It is an even chance. But the variance is much lower. Most tests are intentionally written so that the answers get an evenly distribution of the choices. By picking the same answer for every question you know you are going to get a score of 25% given four choice for each question. But if you pick answers at random you might end up getting fewer correct answers by chance, or more correct answers.
Statistically, it’s a 25% chance outright that you’ll get the answer right by putting the same answer over and over. Whether the test is 10 questions or 200 questions, your chances are 25% overall each time. Random answers are 25% per question. So if the test is 10 questions, that 25% chance becomes 2.5% chance you’ll get the answer right overall. However the law of average dictates that they both will produce a very similar chance at a correct answer.
On the other hand. Statistically, you’re going to fail using either of these methods lol.
I’ve never heard this before. In theory, if the answers are evenly distributed then selecting all As should ensure that you’ll get 25% of them correct. Random guessing could give more or less correct answers, so I imagine this strategy is supposed to be a safe bet that you’ll get a few correct answers.
If the test has four questions for which the answers which are 1. A 2. B 3. C 4. D.
By picking C for every answer, you’re guaranteed 25%.
If you pick randomly for each one, there’s one chance in 256 that you’ll pick (A, B, C, D) and get 100%. And there’s one chance in 256 that you’ll pick (B, A, D, C), and get 0%. If you do this a bunch of times, your average score will still be 25%, but you will sometimes do better and sometimes do worse.
The longer the test, the more likely it is that the two strategies will give you very similar scores. So in practice it doesn’t make much of a difference.
If you have ABSOLUTELY no clue, and want to randomly guess, you should guess all of one letter because the test is engineered to have an even distribution of letters: you will get roughly 20% right if you guess all A’s, but could easily get 40% or 0% right if you do a pattern.
However, in reality, if you know anything about the subject, just looking at them and picking “your favorite” will have better odds than a total wild guess, even if you have no sensible idea about why the answer you like might be right.
**It’s not.**
The tests are written to have an approximately equal spread of answers, but that’s over the entire duration of the test not at every subgroup of 10 answers rolling through the test – and it is approximate.
If you’re at the last quarter of the test you have no way of knowing what the actual spread of remaining answers might be (unless you’re 100% confident of your previous answers and can then make a guess, and even then you won’t know for sure).
Checking all A is no more likely to net you more than 20% than randomly picking ABCDE. If it’s being marked by a human though they’re gonna immediately see where you ran out of time if the last 10 questions are all bubbled the same.
Better plan: Many multiple choice tests have at least one or two obvious dud answers. Very quickly rule out any obvious wrong answers – simple Eg: if the question is for multiplication and at least one number is even you can rule out any odd numbers from the answer, similar if both numbers are odd you can rule out any even numbers. If you can do this quickly you’ll boost your guess rate from approx 1 in 5 to ~1 in 3.

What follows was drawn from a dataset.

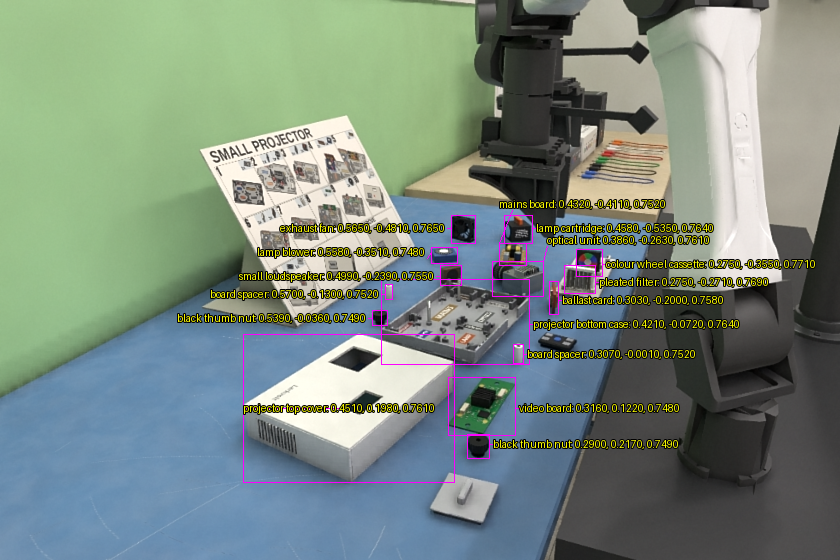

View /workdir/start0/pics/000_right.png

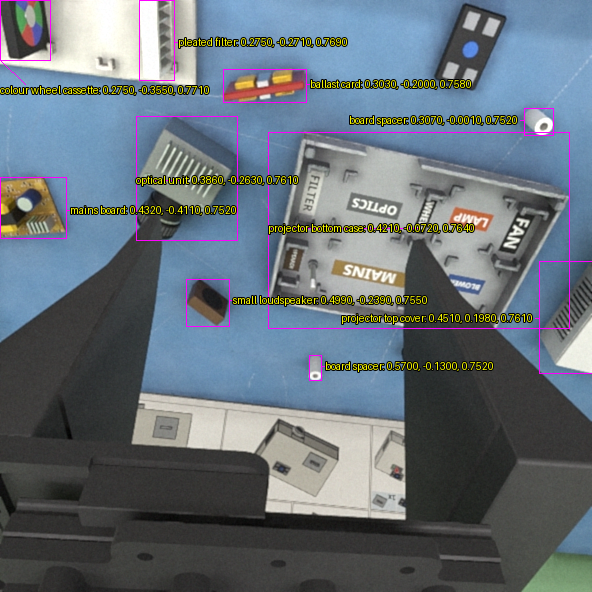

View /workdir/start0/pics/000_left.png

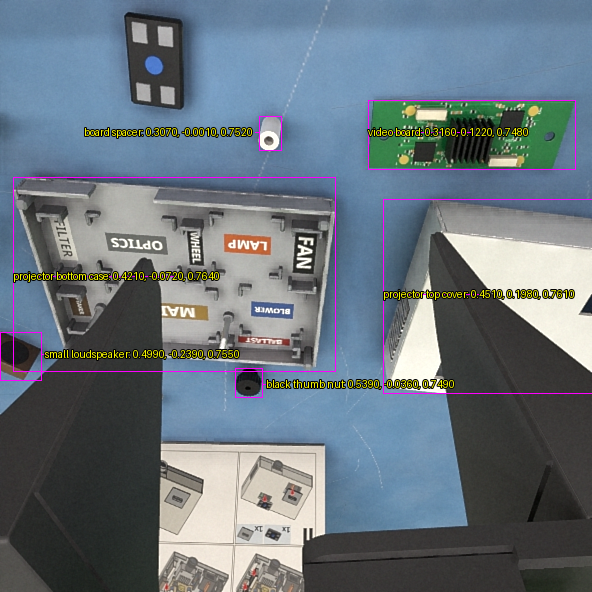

If both methods (random vs pick c for example) were tested a few times, hundred times, million billion times: any difference would be the result of chance (no matter how preposterous it feels) or some x factor like human error. Each choice, mathematically, is equal unless something specific is causing it to be different. Your question’s phrasing tells me you get it already. Your intuition says it shouldn’t make a difference but you have heard somewhere it does and feel like you are missing something. You were right all along, and probability is a difficult concept for most people.
You’re going to have less variance in your results if you go with a single letter rather than guessing all over.
Assuming a relatively even distribution of answers (i.e, 25% ±5%), if you guess the same letter, you’re going to get somewhere between 20-30% of the remaining answers correct. If you go random, you could theoretically get 100% correct, but you could also get 0% correct, with an average result of 25%.
It only sort of works if you do it for the whole test, not just one or two answers.
If you choose A on all questions it’s a guarantee that it will be the correct answer for those that have A as a solution (obviously). If there are roughly the same amount of A, B, C and D answers you’ll get around 25% of the questions.
If you go completely random you can potentially get all of them correct (but it’s very improbable) you can miss all of them, or anywhere in between.
Going for A all of them is a guaranteed ~25%.
This sounds like bad advice. First, it is almost certainly better to make an educated guess than a blind guess.
Second, if the goal is to maximise the chance of getting 25%, it probably won’t work.
There are two possibilities:
1. The letters are randomly distributed, and each question is independent of all others, in which case, it doesn’t matter at all what your strategy is, each guess is 25%.
2. There is some dependence between answers (eg, if there are three A’s in a row, then the chance of the next one being A is lower than 25%). In this case, there’s probably a better strategy than just picking A, but you don’t know what it is.